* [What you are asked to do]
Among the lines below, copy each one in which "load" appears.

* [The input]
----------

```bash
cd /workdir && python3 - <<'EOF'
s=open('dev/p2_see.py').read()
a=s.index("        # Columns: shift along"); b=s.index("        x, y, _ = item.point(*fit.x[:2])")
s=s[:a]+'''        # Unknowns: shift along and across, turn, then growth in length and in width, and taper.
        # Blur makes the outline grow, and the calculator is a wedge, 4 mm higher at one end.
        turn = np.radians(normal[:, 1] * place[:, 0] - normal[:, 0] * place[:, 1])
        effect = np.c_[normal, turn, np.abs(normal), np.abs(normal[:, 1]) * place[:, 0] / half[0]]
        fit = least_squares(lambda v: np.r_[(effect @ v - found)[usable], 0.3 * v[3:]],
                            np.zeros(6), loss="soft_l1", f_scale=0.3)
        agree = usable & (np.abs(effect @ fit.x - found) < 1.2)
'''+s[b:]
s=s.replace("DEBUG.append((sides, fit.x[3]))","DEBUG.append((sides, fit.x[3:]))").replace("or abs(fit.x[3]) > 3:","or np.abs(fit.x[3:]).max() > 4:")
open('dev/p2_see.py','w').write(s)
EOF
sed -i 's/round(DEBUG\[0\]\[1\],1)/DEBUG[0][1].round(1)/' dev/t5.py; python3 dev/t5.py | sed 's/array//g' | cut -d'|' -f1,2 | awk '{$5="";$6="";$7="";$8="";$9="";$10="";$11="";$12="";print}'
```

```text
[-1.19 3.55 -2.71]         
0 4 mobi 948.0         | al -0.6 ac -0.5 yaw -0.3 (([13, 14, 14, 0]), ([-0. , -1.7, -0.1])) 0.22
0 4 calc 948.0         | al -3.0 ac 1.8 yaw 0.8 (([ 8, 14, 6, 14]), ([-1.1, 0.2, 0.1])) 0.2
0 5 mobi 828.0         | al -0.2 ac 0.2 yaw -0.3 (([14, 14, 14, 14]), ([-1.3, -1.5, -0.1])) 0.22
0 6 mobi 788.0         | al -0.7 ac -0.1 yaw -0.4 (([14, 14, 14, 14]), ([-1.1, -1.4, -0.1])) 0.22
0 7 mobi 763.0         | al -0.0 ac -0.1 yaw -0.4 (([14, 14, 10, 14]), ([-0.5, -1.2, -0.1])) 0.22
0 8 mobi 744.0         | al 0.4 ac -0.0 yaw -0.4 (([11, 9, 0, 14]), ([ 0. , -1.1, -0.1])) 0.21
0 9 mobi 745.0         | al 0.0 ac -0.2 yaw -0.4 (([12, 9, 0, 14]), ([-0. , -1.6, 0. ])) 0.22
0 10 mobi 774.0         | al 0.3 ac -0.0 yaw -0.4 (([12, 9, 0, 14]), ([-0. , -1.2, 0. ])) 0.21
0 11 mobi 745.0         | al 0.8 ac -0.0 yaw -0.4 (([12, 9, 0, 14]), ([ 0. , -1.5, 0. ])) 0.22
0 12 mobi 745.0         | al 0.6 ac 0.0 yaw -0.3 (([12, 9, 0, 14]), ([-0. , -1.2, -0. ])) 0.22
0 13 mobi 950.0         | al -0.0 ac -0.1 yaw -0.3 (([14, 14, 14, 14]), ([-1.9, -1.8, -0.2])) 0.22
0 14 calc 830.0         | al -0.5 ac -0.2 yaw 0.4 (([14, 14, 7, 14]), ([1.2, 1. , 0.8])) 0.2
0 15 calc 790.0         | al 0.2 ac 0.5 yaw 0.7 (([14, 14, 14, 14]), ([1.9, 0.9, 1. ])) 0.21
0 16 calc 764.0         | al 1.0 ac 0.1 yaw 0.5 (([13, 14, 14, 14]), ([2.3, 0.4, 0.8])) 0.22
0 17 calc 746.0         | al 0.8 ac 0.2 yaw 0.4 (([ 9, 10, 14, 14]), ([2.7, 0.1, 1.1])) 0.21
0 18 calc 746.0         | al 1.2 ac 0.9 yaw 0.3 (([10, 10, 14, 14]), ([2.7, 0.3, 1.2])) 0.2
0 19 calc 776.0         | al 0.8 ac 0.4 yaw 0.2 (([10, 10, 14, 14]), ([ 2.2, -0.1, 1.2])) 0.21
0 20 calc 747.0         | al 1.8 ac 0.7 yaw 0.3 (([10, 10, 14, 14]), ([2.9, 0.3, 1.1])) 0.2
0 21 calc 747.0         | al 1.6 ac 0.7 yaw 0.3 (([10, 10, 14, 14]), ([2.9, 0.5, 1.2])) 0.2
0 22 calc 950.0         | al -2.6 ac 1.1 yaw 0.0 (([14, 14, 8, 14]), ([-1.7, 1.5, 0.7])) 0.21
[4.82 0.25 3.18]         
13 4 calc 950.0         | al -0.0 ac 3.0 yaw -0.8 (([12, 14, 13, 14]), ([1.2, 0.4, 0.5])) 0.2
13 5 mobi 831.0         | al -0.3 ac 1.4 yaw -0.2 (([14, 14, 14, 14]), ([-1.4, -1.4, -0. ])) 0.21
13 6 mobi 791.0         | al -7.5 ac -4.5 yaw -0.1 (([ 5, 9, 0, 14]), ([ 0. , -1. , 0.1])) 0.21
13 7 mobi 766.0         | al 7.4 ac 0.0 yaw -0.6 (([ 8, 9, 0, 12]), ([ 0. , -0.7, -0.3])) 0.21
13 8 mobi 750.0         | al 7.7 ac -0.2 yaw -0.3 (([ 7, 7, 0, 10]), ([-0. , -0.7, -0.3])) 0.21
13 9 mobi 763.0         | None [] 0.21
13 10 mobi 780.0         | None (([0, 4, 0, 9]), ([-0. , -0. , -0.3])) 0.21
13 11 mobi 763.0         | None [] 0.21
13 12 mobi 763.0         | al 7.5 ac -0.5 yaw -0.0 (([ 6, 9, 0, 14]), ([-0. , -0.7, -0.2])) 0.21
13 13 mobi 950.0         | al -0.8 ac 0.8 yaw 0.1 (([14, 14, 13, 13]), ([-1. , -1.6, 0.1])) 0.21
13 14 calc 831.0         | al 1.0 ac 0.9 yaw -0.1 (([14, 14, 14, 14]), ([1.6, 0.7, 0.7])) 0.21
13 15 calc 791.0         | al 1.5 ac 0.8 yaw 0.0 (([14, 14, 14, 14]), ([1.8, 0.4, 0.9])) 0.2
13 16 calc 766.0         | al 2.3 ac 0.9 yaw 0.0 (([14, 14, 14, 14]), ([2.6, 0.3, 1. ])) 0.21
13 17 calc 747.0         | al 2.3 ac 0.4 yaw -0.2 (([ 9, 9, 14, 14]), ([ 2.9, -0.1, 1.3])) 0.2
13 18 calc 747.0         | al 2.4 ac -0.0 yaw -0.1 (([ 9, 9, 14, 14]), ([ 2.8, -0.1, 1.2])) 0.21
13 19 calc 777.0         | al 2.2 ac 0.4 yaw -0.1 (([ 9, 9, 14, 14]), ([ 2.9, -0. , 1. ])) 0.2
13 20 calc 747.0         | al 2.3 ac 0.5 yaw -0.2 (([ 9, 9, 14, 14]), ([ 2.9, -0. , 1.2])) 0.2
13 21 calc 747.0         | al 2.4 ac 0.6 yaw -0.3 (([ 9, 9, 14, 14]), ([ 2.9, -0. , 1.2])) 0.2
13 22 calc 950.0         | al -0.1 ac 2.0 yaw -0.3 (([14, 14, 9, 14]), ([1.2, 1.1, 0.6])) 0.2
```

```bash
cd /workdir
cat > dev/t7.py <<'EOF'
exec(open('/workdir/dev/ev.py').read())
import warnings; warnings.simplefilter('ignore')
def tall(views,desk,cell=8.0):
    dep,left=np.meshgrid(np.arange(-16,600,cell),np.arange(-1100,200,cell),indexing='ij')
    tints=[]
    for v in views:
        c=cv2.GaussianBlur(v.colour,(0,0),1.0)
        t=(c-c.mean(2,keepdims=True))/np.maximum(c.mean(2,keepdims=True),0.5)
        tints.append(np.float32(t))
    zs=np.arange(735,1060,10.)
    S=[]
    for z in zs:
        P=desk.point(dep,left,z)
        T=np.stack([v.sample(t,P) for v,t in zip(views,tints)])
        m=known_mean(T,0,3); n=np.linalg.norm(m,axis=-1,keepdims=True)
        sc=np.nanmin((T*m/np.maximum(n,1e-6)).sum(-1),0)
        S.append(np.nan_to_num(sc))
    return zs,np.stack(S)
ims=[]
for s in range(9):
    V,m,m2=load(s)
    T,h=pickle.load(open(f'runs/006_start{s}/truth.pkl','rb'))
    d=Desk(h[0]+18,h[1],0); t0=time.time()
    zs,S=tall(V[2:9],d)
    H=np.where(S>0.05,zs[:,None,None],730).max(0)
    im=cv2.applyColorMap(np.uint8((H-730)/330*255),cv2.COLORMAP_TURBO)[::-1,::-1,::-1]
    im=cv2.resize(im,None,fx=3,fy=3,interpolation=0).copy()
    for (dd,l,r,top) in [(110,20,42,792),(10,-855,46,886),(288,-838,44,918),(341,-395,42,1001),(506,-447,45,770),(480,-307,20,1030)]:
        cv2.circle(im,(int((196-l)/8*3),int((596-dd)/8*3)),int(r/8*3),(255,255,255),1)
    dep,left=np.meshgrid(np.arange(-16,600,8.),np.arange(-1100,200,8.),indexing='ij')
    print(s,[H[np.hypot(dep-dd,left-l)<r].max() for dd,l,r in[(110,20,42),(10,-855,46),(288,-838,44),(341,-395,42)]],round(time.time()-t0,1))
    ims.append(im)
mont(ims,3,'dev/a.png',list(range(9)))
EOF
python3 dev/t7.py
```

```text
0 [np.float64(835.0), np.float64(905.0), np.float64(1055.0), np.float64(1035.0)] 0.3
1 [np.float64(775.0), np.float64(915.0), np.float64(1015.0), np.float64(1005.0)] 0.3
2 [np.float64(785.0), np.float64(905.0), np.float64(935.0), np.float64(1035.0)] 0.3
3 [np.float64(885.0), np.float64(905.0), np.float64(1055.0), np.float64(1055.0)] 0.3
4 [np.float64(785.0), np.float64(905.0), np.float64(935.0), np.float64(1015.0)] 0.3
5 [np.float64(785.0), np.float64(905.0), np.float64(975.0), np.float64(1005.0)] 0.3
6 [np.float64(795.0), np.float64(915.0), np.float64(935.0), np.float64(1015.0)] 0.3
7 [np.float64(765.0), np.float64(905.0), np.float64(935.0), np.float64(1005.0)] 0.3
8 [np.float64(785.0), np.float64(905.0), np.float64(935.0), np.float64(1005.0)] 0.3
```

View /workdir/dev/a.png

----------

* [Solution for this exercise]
    V,m,m2=load(s)
    T,h=pickle.load(open(f'runs/006_start{s}/truth.pkl','rb'))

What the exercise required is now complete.